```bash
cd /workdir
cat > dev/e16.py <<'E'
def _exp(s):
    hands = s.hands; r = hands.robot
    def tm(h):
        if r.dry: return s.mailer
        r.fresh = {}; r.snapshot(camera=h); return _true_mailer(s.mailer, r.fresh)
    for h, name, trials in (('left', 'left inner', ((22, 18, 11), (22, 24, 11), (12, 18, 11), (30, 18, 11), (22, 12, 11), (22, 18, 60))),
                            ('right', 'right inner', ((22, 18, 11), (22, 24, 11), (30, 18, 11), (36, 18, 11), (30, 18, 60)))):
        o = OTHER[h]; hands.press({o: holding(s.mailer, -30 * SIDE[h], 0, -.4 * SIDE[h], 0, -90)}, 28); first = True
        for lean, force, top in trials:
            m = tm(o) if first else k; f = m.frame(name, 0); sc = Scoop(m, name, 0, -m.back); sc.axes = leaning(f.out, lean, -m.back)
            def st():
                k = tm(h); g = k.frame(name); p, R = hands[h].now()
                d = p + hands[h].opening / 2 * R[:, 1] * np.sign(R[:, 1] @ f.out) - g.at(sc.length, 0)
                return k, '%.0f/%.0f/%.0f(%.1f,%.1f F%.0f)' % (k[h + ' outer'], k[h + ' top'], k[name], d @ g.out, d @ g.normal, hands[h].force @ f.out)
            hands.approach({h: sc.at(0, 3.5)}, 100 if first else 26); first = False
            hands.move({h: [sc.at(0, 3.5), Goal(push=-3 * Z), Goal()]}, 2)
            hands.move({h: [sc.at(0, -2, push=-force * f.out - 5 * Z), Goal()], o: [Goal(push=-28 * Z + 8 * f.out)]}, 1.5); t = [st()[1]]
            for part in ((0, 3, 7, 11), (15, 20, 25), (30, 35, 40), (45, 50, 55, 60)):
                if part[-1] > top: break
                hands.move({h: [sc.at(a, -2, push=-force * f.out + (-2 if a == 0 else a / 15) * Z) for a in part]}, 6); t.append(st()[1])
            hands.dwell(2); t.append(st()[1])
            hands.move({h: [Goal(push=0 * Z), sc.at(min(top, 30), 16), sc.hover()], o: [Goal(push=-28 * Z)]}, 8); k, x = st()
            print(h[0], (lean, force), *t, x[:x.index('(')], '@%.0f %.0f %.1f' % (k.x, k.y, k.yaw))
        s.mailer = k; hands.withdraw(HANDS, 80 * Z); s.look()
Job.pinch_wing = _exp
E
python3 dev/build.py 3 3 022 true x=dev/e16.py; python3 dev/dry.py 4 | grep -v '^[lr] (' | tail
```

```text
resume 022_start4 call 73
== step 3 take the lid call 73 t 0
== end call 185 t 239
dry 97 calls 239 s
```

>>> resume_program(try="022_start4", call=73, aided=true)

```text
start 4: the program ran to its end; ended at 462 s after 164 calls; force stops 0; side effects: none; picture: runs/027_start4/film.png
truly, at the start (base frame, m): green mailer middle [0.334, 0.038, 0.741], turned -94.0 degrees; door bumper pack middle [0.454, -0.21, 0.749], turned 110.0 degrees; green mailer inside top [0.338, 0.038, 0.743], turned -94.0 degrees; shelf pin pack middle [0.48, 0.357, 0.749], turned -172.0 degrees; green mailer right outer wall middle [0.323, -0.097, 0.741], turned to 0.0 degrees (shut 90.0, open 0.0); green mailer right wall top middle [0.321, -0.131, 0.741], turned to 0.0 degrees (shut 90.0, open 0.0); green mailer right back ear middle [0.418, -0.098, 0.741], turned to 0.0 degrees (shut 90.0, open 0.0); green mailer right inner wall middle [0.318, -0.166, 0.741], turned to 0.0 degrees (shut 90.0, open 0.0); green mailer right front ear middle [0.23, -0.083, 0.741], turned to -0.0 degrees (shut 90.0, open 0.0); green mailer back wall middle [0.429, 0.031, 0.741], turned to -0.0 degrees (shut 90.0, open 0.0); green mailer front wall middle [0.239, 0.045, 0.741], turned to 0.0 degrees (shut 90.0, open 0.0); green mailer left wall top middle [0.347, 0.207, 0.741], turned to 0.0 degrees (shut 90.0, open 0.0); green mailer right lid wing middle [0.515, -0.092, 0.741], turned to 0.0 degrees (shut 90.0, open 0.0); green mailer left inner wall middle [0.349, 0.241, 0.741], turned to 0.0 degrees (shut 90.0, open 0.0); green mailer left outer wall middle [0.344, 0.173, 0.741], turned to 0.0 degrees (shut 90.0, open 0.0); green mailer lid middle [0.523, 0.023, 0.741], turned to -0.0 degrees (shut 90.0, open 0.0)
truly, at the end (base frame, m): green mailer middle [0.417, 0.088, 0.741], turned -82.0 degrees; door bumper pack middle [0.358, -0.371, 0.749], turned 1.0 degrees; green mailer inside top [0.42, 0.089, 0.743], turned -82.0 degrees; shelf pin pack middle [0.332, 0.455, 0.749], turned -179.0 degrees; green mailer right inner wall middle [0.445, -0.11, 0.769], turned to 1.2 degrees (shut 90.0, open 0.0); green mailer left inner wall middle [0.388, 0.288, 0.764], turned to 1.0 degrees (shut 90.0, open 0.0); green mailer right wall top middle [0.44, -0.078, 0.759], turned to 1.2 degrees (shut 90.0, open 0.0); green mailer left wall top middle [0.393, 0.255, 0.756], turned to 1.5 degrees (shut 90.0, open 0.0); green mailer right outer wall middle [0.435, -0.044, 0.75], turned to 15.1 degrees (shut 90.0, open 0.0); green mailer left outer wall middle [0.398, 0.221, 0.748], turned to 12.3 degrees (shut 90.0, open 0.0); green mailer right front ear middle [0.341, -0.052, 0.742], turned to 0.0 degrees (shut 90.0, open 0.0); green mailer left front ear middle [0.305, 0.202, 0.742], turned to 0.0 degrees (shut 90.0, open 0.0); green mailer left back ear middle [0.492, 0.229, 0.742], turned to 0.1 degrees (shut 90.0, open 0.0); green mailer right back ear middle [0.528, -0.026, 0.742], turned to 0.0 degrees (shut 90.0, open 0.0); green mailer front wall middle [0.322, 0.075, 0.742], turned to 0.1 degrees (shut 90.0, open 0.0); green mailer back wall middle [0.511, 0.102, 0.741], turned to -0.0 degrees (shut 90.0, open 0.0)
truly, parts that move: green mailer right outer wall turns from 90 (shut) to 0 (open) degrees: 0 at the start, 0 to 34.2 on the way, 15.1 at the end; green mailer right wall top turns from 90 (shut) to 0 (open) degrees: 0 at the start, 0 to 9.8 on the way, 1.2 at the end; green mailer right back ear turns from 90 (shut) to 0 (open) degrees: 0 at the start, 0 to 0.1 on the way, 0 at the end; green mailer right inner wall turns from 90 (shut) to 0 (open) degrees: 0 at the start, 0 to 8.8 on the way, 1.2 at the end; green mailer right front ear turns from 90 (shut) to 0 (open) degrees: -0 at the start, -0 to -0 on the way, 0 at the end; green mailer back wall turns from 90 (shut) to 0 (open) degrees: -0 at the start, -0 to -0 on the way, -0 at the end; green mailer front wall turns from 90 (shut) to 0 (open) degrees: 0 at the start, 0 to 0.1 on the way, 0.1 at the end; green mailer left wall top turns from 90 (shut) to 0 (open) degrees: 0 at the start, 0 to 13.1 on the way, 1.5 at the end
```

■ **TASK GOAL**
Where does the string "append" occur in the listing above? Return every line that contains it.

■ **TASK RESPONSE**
                hands.move({h: [sc.at(a, -2, push=-force * f.out + (-2 if a == 0 else a / 15) * Z) for a in part]}, 6); t.append(st()[1])
            hands.dwell(2); t.append(st()[1])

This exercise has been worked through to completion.